E.T. - The Extra-Terrestrial Special Edition
(Original VCD)

Starring:
Henry Thomas, Drew Barrymore, Robert MacNaughton, Dee Wallace-Stone
Director: Steven Spielberg
MPAA Rating: PG

Movie: * * * * 
Disc(s): * *   



Recently there has been a bit of a backlash against E.T. - The Extra-Terrestrial by participants on this site's message board. I will say this again: it is a cold black dark heart that isn't affected by this movie. Cold. Black. Dark.

My wife cries every time she sees the movie. "I know that E.T. isn't really dead," she sobs. "But I can't help myself." Same here. I figured what the movie's success is: the people in it, and by that I mean the kids obviously because this is a kid's movie after all, seem very real. They talk and act like real kids do, not just like what adults (read: Hollywood) think they should be like. Despite the spaceships and aliens at the start of the movie, this is not a special effects movie at all. Instead it is a very human one. Warm and funny, this movie has become hugely influential throughout the years (see the recent Signs for example) and is a definite classic.

Now I have a confession to make: I didn't particularly like E.T. the first time I saw it as a young boy. That is because - damn it! - I also wanted a little alien as a friend! I was jealous and hated that little boy's guts! Seriously! I only warmed to the movie when I saw it again about seven years ago - who can believe that it's been 20 years already! And of course when I saw this much-hyped "special edition" again.

Much has been made of Spielberg's tampering with this "special edition" - of how he digitally replaced handguns wielded by plainclothes policemen pursuing the kids during the movie's climactic chase with walkie-talkies. That is minor, but while this sort of Politically Correct self-censorship isn't too much of a biggie, it does ruin one of the movie's funniest lines. (Hint: it goes "you're not going as a" and was replaced with the September 11 WTC attacks in mind.)

Otherwise it doesn't affect one's enjoyment of the movie as such. Even the scenes involving a computer-generated E.T. doesn't irk as much as Spielberg's pal George Lucas' fiddling around with the Star Wars - Special Edition did a few years back.

THE DISC: This is the official VCD (Video CD), which can be ordered via Malaysian-based Eureka-Movies.Com on the Internet. Unlike a lot of VCDs it has scene access (every ten minutes) and a very basic start-up menu. (You access scenes unlike on DVD by pressing next, or "1", "2", "3", etc.) There are no extra trailers or featurettes. The movie is presented in full-screen mode.

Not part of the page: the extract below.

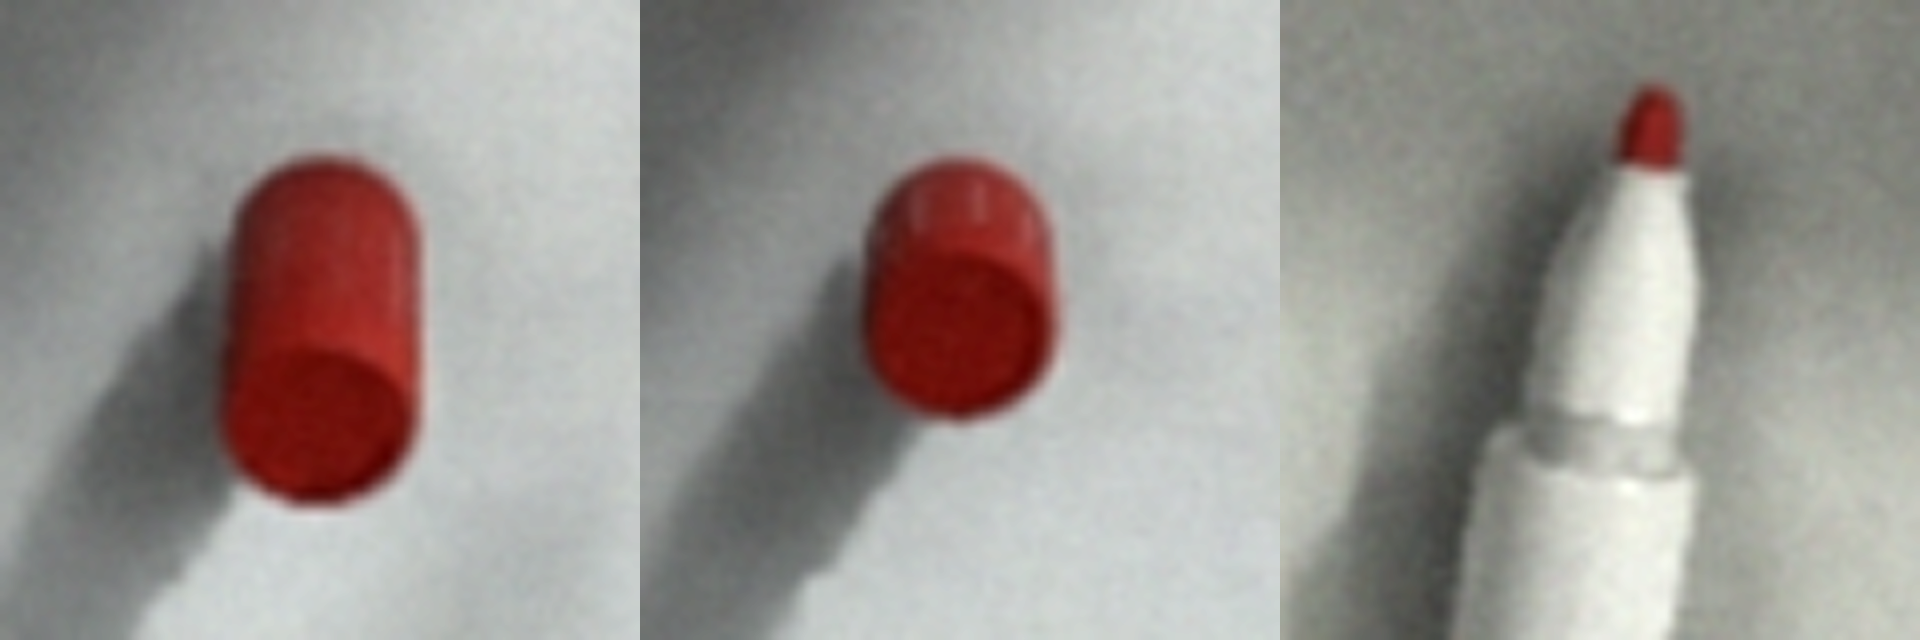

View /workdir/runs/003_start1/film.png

The sound is clear bar one an inexplicable incessant scratching sound (like that on an LP - those big black things with holes in them, kids). But this isn't too distracting really. Otherwise, even though MPEG compression (even that used with DVDs) handle night scenes badly, E.T. which has a lot of them remains quite watchable. These scenes, though not perfect up close, look surprising good for the VCD format. Some daylight and other scenes have a clarity and vibrant colour that belie the movie's age and looks really excellent.

WORTH IT? The two discs come in one of the snazziest packages I've yet seen for VCDs. No standard jewel cases, but a fancy hard carton and plastic fold-open keep case. Very nice. Doesn't look cheap at all, which it is really. At Eureka-Movies it'll cost you half ($10.97) of what the VHS cassette ($22.98) will cost you and about a third of what the standard issue DVD ($29.98) will cost you. (Prices quoted are Amazon.com list prices.)

RECOMMENDATION: With this sort of savings you can buy the kids two or more movies on VCD at Eureka-Movies.com this Christmas (Ice Age? Spider-man?). VCDs should play on your DVD player, but if they don't then you can always play them on your home PC. If you order now I'm sure that they'll be at your doorstep in time for X-mas. Kids always prefer quantity to quality (will they really watch all those "making-of" features on the DVDs?) and these discs will never wear like your standard VHS tape, even though you might secretly wish them to.

NOTE: Do kids still like E.T. or are they that cynical yet? I don't know and should hope not: but now that I have the movie on disc, the only thing remaining is for my two-month old baby daughter to grow old enough to watch it one day. I am sure she will also hate that little boy's guts for having a cute little alien pal . . .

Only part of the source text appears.